Analyze and Extract Information from Images with a Vision Action

You can use AI to perform deep-learning–based image analysis with a vision action. Oracle Cloud Infrastructure Vision enables you to automatically extract textual or visual information from images.

Capabilities

OCI Vision is an AI service that enables you to detect objects and text in images, classify images using labels, and detect faces in images. You can use OCI Vision to detect visual anomalies (for example, anomalies in manufacturing), identify objects in images to automate counting of common items (such as packages, products, shipments, vehicles, and so on), identify items that need attention (such as overgrowth of vegetation near an electric power line), classify items (for example, digital media assets) to organize them, identify textual/visual data in images to power analytic applications, and much more. Oracle Integration supports using OCI Vision in an integration with the vision action.

See AI Vision.

Prerequisites

See Prerequisites for information on the prerequisites you must satisfy in the Oracle Cloud Infrastructure Console.

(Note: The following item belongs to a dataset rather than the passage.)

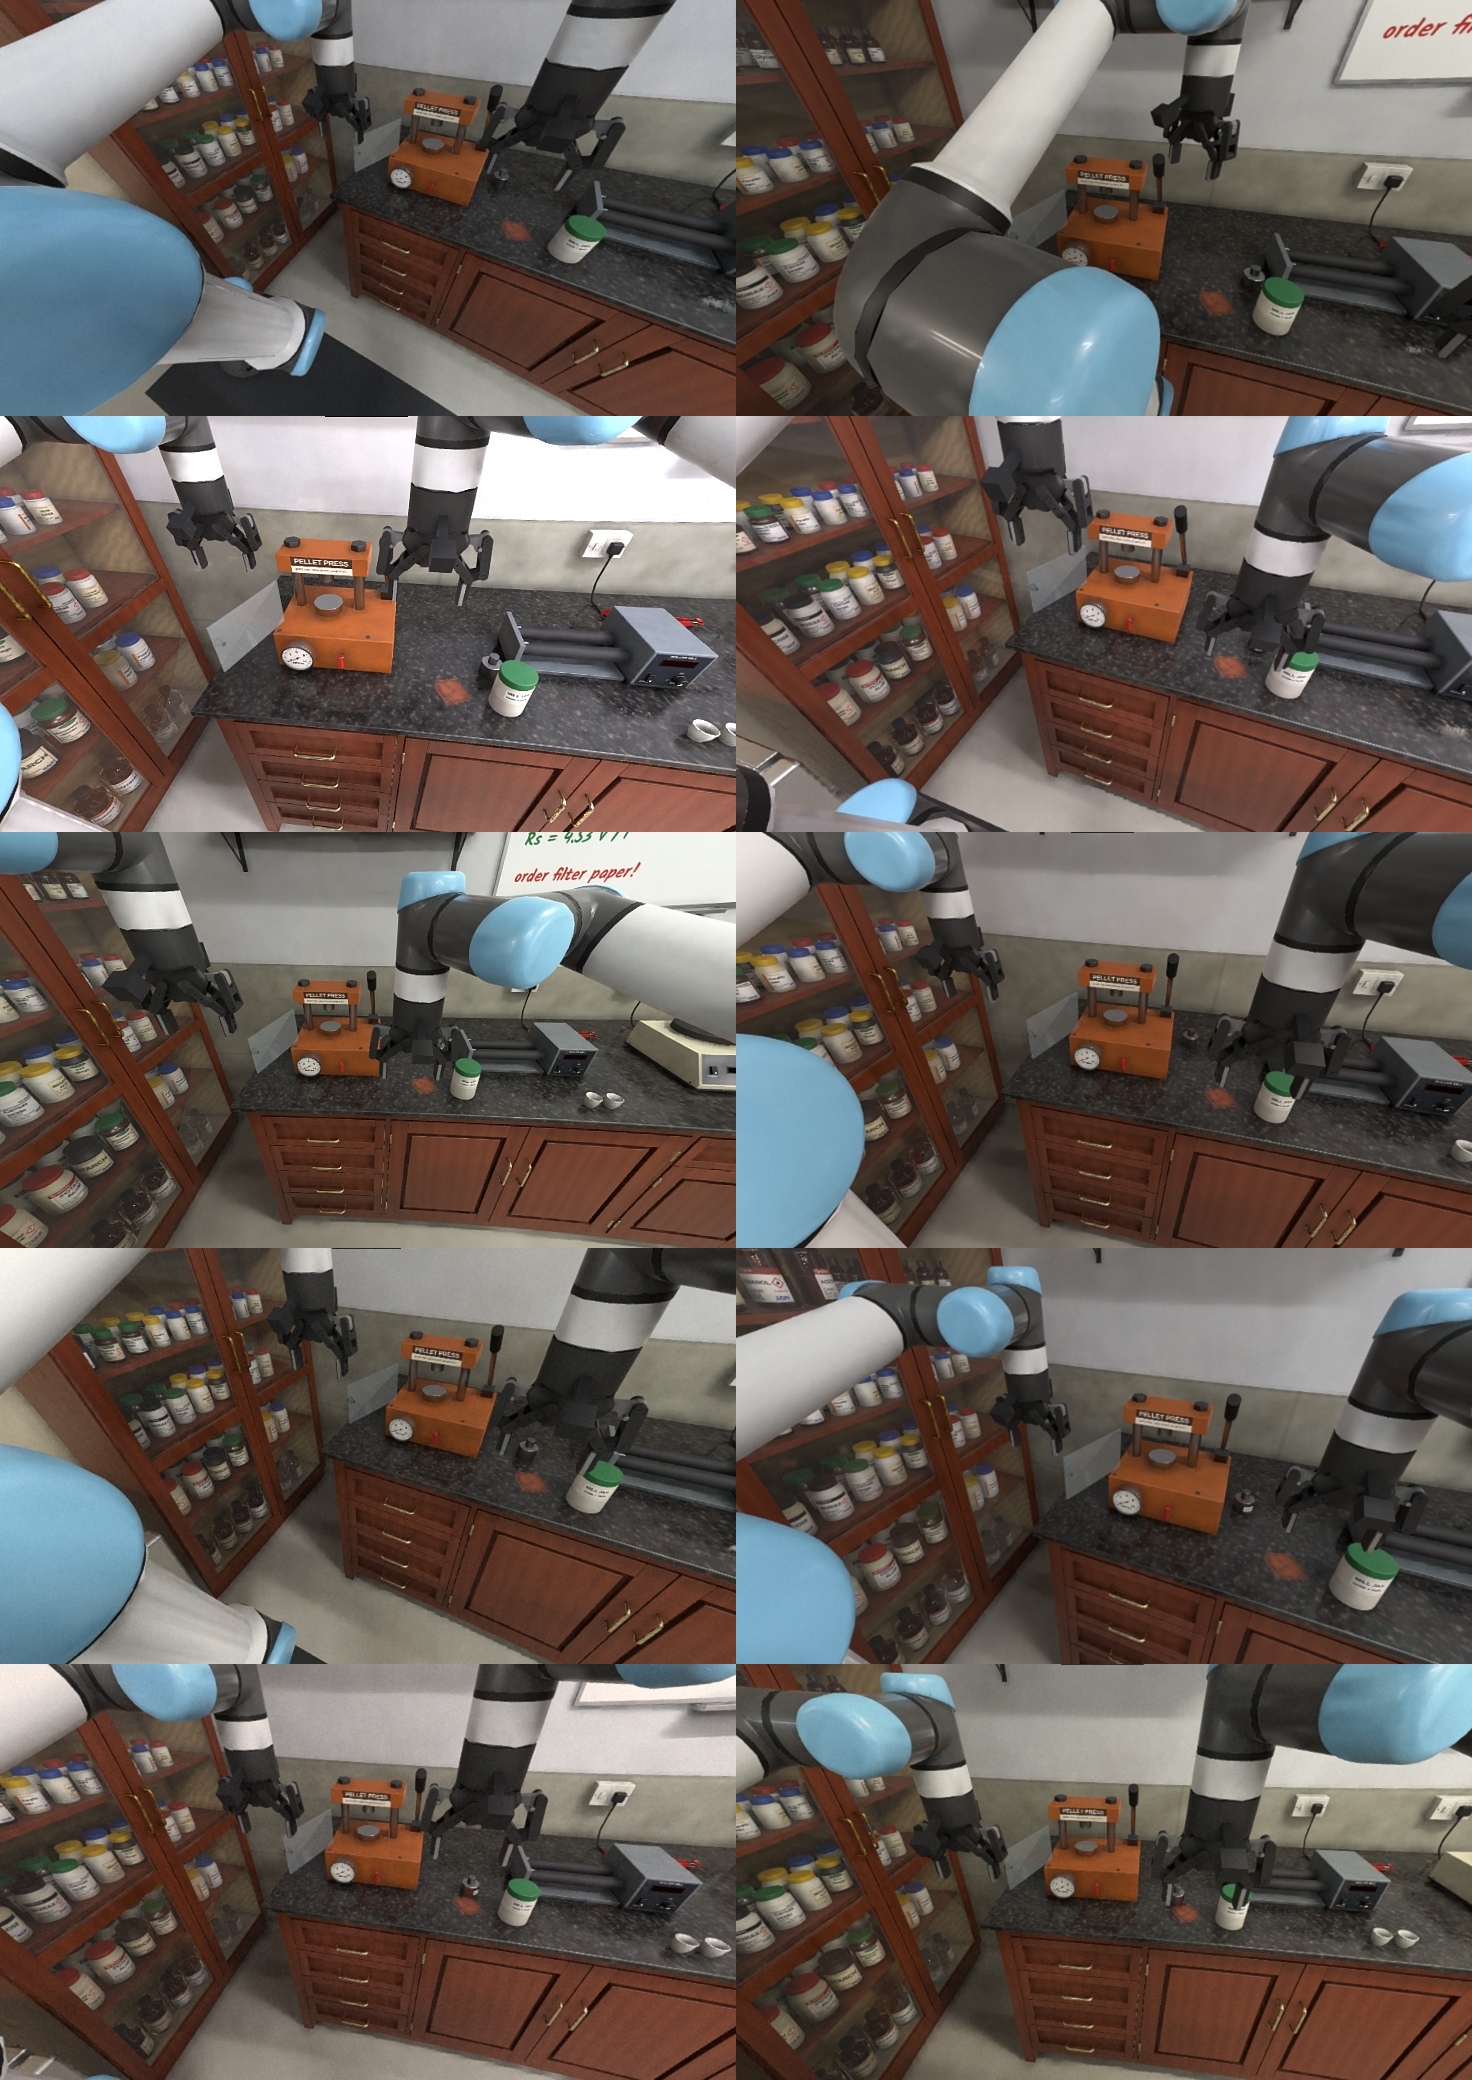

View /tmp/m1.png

Invoke Oracle Cloud Infrastructure Vision from an Integration

  1. Add a Vision action to an integration in either of the following ways:
    • On the side of the canvas, click Actions Integration actions icon and drag the OCI Vision action to the appropriate location.
    • Click Add icon at the location where you want to add the OCI Vision action, then select OCI Vision.
  2. Enter a name and optional description, then click Continue.
  3. Select the following information, then click Continue.
    Element Description
    Compartment

    Select the Oracle Cloud Infrastructure compartment in which your Oracle Integration is installed.

    Task
    Select the task to perform.
    • Label the image: Classifies objects in an image using labels. For example, if an image is a surveillance image of a street that has a vehicle, an electric power line, and a tree, OCI Vision can identify these objects, classify them using labels, and return this information. This might be helpful to identify items that need attention such as overgrowth of vegetation near an electric power line.
    • Identify objects in the image: Identifies objects in an image. For example, if an image includes vehicles such as a car, a bus, or a truck, OCI Vision can identify these objects and return this information.
    • Recognize text at the word and line level: Identifies words and lines of text in an image. For example, if an image is a visa application form and it contains text such as name, city, citizenship, country and other text content, OCI Vision can recognize the text and return this information.
    • Identify faces in the image: Identifies faces and facial features of people in an image. For example, if an image is a photograph of a group of people, OCI Vision can identify the faces and facial features of the people in the image and return this information.
    Maximum no. of results to be returned Select the maximum number of results to be returned after the images have been analyzed using the selected task.
  4. On the Summary page, click Finish.
  5. Open the mapper and define the mappings between the source and target elements as needed. You must send the data in base-64 format.
  6. Drag Stream Reference from the Sources section into Data in the Target section.

  7. Click Functions Mapper functions icon.
  8. Click Design View Switch view icon in the Expression Builder.
  9. In the Functions section, expand Advanced, and drag encodeReferenceToBase64 into the Expression Builder for the Data target element.
    oraext:encodeReferenceToBase64 (/nssrcmpr:execute/ns23:streamReference)

    Note:

    You can optionally specify Compartment Id in the mapper to override the value you selected initially for Compartment.
  10. Exit the mapper.

    The vision action is now configured.